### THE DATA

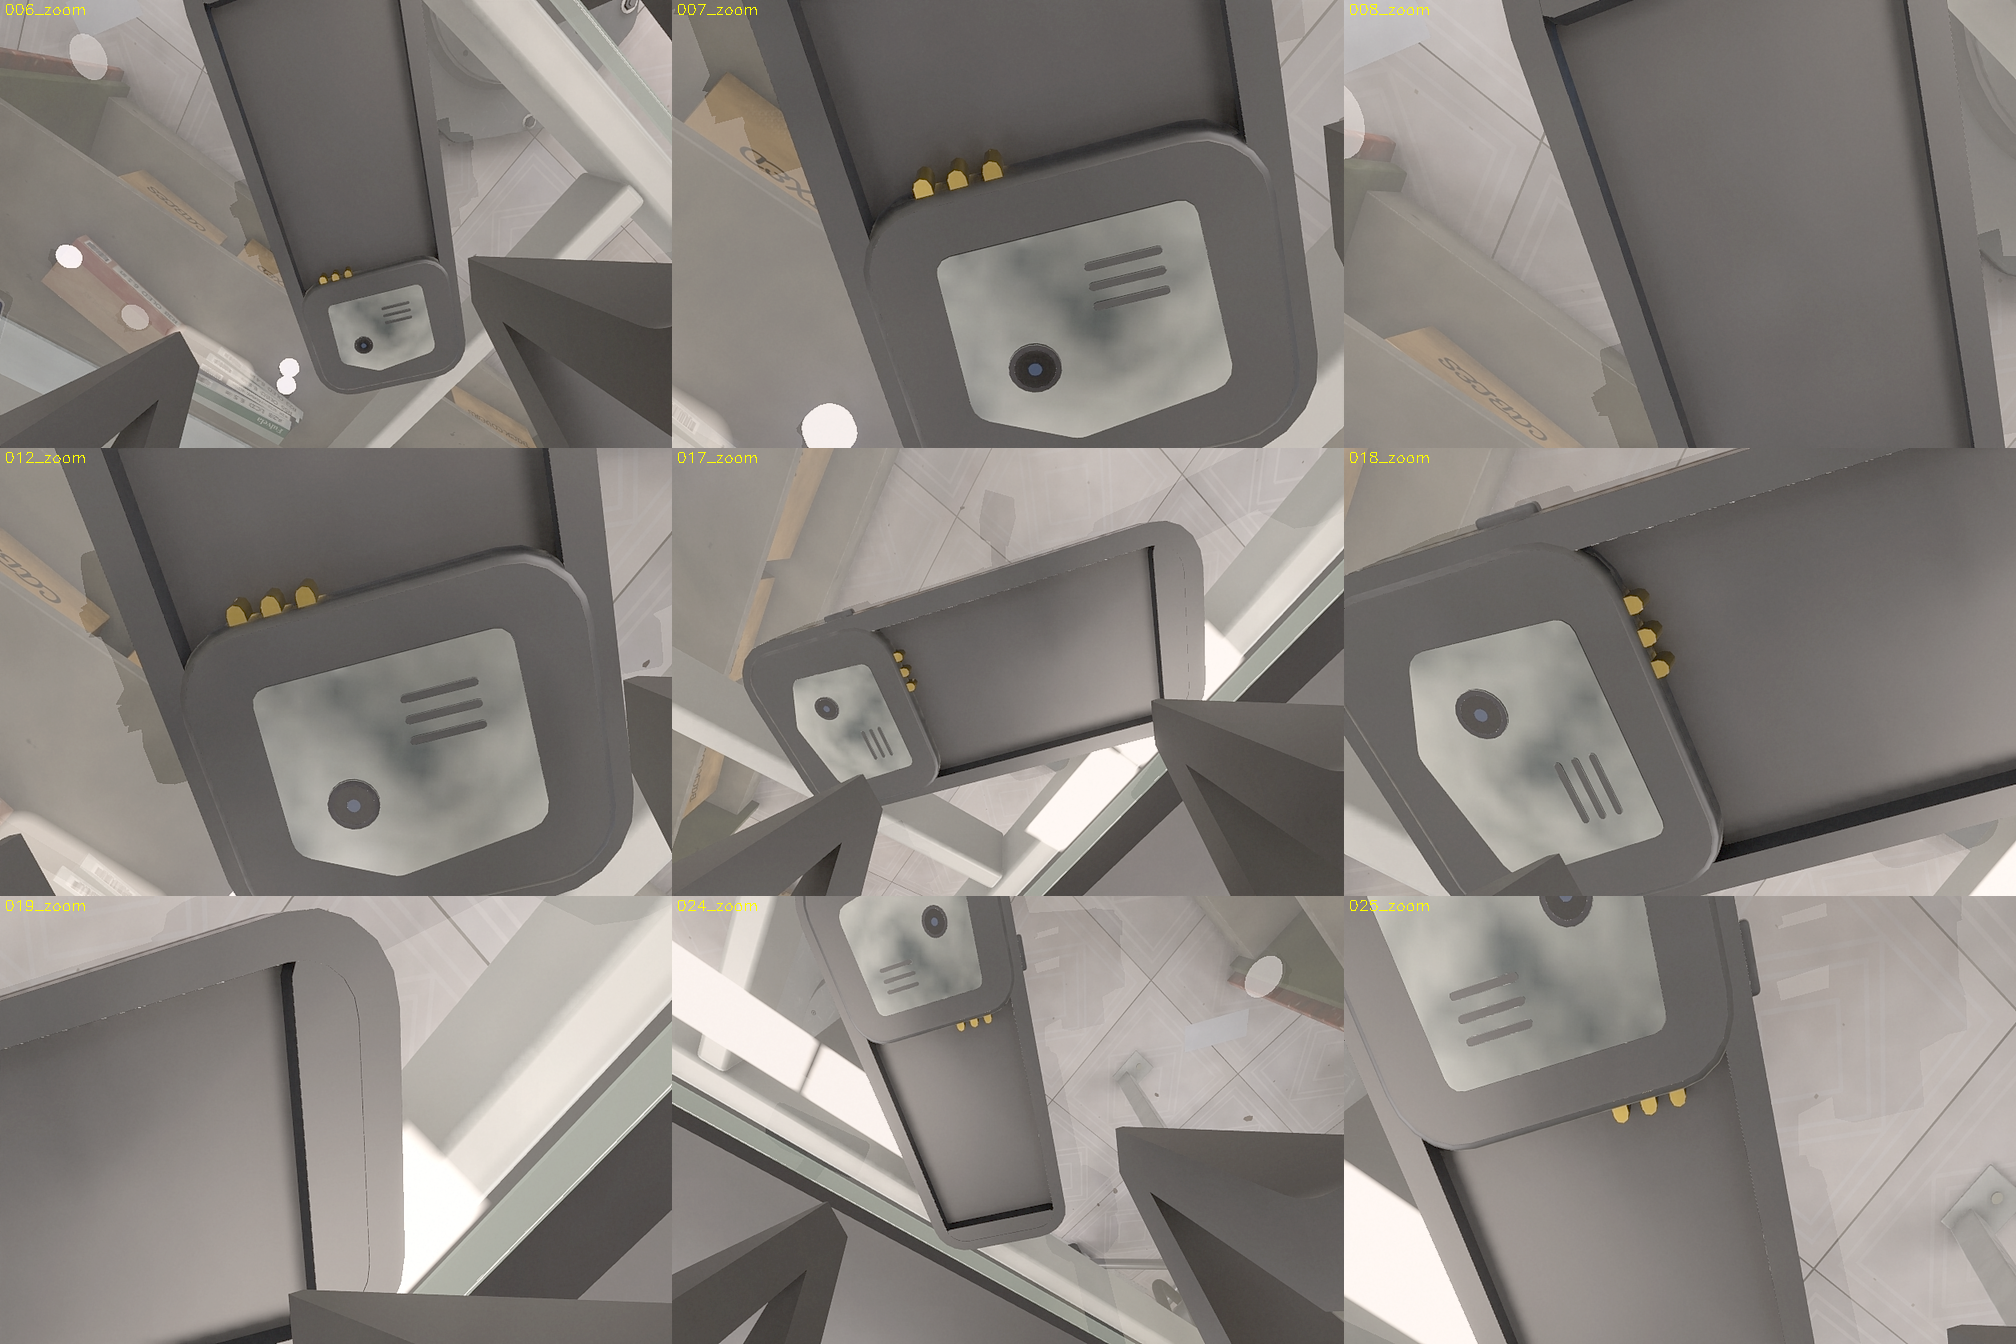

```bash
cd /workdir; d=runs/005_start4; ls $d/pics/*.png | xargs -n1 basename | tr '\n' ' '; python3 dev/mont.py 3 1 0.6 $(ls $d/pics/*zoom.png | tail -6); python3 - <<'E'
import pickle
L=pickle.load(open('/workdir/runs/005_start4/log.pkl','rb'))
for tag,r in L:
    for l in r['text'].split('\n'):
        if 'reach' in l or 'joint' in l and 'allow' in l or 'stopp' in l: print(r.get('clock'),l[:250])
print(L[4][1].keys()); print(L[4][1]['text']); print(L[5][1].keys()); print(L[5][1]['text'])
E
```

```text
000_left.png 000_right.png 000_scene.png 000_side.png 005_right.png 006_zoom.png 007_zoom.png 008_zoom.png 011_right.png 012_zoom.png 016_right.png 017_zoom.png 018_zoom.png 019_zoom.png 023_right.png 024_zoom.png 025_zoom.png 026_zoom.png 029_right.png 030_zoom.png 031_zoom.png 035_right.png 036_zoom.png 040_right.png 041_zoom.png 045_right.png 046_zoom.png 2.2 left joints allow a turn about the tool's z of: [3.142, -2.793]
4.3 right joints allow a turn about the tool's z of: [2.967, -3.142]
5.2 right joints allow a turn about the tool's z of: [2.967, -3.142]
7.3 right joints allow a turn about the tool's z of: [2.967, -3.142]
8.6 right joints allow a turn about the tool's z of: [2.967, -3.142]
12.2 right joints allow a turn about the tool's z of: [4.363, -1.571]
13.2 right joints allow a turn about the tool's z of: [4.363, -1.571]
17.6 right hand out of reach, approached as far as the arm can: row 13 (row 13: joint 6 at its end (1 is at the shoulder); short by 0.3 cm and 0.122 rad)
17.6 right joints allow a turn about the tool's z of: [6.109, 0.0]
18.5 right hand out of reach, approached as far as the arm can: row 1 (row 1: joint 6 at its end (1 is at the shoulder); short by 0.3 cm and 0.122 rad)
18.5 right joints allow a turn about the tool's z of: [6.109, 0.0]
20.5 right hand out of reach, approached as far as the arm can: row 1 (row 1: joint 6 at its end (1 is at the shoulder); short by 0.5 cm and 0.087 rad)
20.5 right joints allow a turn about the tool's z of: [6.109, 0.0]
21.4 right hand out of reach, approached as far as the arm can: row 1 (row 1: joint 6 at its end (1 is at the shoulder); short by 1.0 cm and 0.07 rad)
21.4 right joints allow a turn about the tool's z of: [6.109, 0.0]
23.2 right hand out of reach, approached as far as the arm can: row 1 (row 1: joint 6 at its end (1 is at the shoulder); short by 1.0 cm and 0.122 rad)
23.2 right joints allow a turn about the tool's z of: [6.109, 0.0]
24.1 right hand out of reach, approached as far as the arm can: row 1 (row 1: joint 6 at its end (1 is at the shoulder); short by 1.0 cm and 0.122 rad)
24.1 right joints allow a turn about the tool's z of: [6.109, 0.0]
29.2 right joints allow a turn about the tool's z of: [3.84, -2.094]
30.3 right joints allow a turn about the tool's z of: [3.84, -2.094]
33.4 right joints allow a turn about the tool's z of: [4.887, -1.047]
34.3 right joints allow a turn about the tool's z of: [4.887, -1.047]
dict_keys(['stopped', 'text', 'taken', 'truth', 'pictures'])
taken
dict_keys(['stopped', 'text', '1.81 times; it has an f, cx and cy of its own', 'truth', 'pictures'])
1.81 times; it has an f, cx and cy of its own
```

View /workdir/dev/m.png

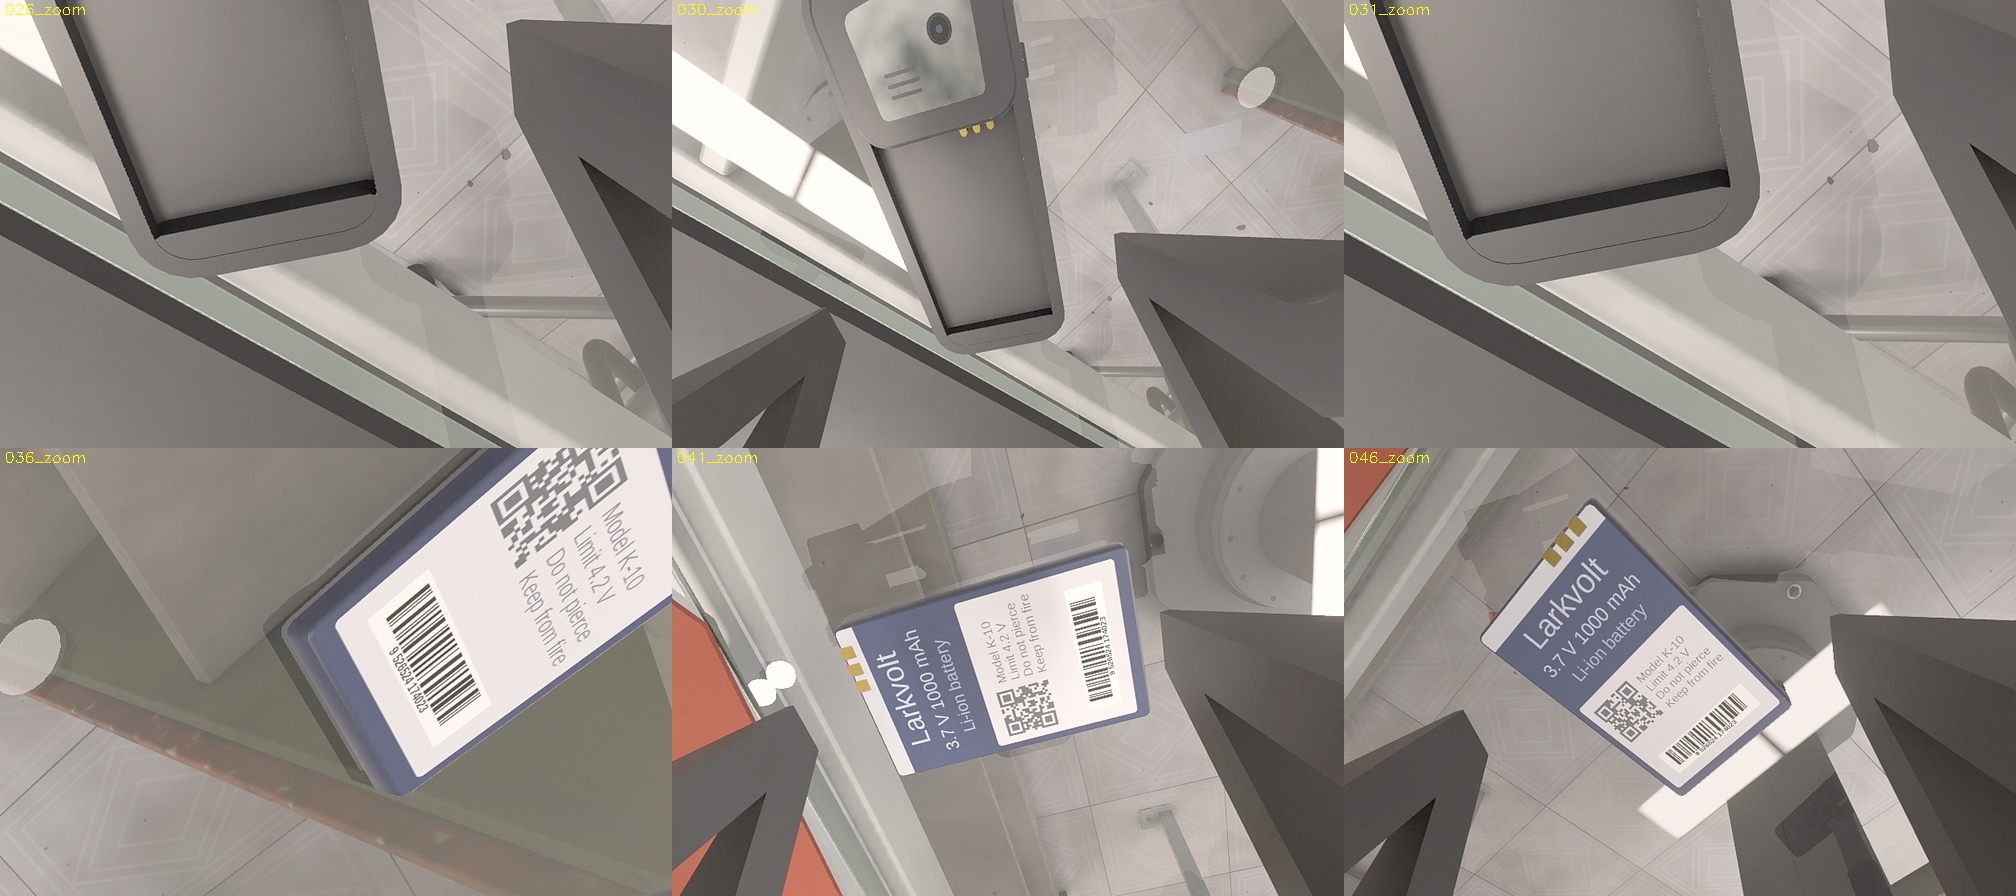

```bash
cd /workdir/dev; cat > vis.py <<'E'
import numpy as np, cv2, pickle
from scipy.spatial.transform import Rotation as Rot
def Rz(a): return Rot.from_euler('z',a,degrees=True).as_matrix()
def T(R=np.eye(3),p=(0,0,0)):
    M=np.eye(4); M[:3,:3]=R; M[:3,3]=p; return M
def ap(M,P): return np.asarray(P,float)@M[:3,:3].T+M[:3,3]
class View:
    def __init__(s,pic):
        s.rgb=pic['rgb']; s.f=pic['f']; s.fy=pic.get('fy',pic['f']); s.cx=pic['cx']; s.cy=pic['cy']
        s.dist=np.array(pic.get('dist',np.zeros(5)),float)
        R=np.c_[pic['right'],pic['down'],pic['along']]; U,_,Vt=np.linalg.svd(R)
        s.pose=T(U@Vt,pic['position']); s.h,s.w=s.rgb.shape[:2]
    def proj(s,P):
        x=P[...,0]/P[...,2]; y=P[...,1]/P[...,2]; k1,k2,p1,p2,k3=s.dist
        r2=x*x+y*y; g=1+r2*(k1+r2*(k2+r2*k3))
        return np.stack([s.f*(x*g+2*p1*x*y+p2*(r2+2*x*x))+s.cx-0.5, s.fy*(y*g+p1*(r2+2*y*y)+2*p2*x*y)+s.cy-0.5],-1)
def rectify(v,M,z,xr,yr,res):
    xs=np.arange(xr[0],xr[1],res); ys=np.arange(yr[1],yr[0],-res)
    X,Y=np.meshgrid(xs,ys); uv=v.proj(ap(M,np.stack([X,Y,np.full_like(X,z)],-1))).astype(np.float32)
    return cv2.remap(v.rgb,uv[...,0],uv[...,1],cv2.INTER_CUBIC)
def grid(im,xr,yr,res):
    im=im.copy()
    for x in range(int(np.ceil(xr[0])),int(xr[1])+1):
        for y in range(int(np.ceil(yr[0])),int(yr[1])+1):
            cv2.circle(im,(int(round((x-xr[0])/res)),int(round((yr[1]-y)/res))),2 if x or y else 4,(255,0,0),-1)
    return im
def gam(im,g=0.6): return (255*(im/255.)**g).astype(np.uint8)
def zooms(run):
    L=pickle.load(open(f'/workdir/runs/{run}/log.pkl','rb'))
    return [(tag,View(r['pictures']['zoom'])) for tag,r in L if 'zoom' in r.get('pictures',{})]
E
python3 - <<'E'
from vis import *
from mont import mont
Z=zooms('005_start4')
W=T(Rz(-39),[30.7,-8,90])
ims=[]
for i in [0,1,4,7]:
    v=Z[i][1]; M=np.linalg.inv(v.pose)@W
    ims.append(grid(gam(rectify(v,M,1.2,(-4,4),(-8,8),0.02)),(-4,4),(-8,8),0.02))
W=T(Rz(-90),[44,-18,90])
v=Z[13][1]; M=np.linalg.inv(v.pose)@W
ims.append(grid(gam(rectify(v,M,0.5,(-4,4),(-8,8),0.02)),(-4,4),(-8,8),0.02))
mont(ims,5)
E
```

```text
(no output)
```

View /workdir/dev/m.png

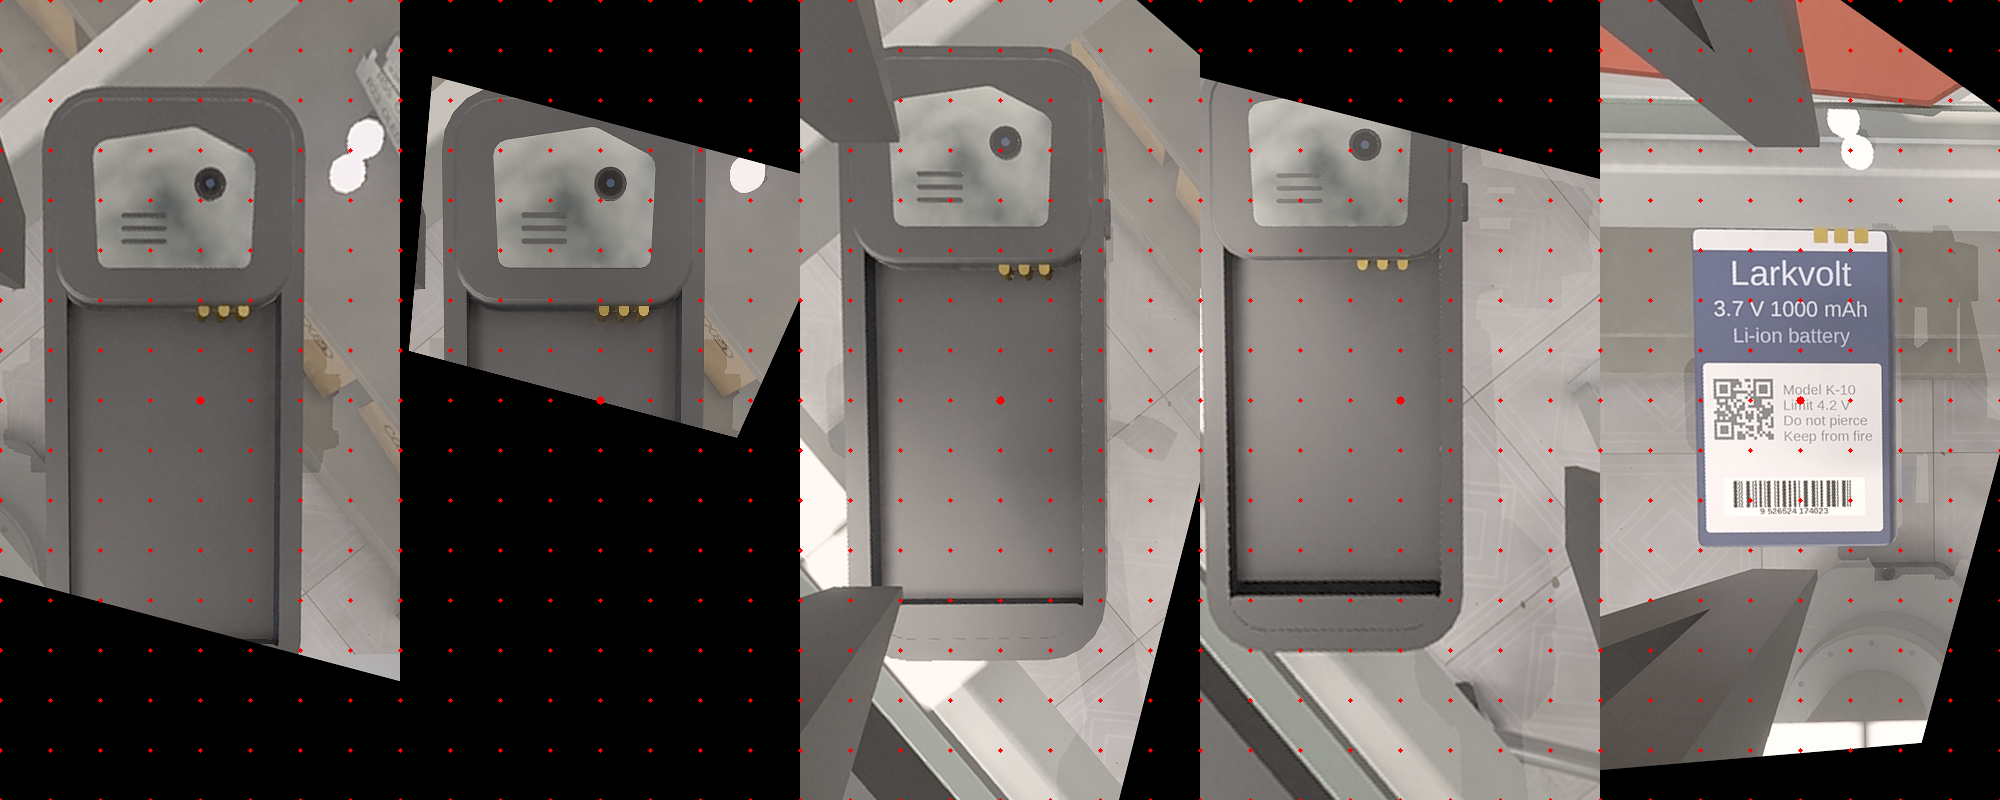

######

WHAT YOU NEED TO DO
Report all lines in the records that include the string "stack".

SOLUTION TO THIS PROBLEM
        return np.stack([s.f*(x*g+2*p1*x*y+p2*(r2+2*x*x))+s.cx-0.5, s.fy*(y*g+p1*(r2+2*y*y)+2*p2*x*y)+s.cy-0.5],-1)
    X,Y=np.meshgrid(xs,ys); uv=v.proj(ap(M,np.stack([X,Y,np.full_like(X,z)],-1))).astype(np.float32)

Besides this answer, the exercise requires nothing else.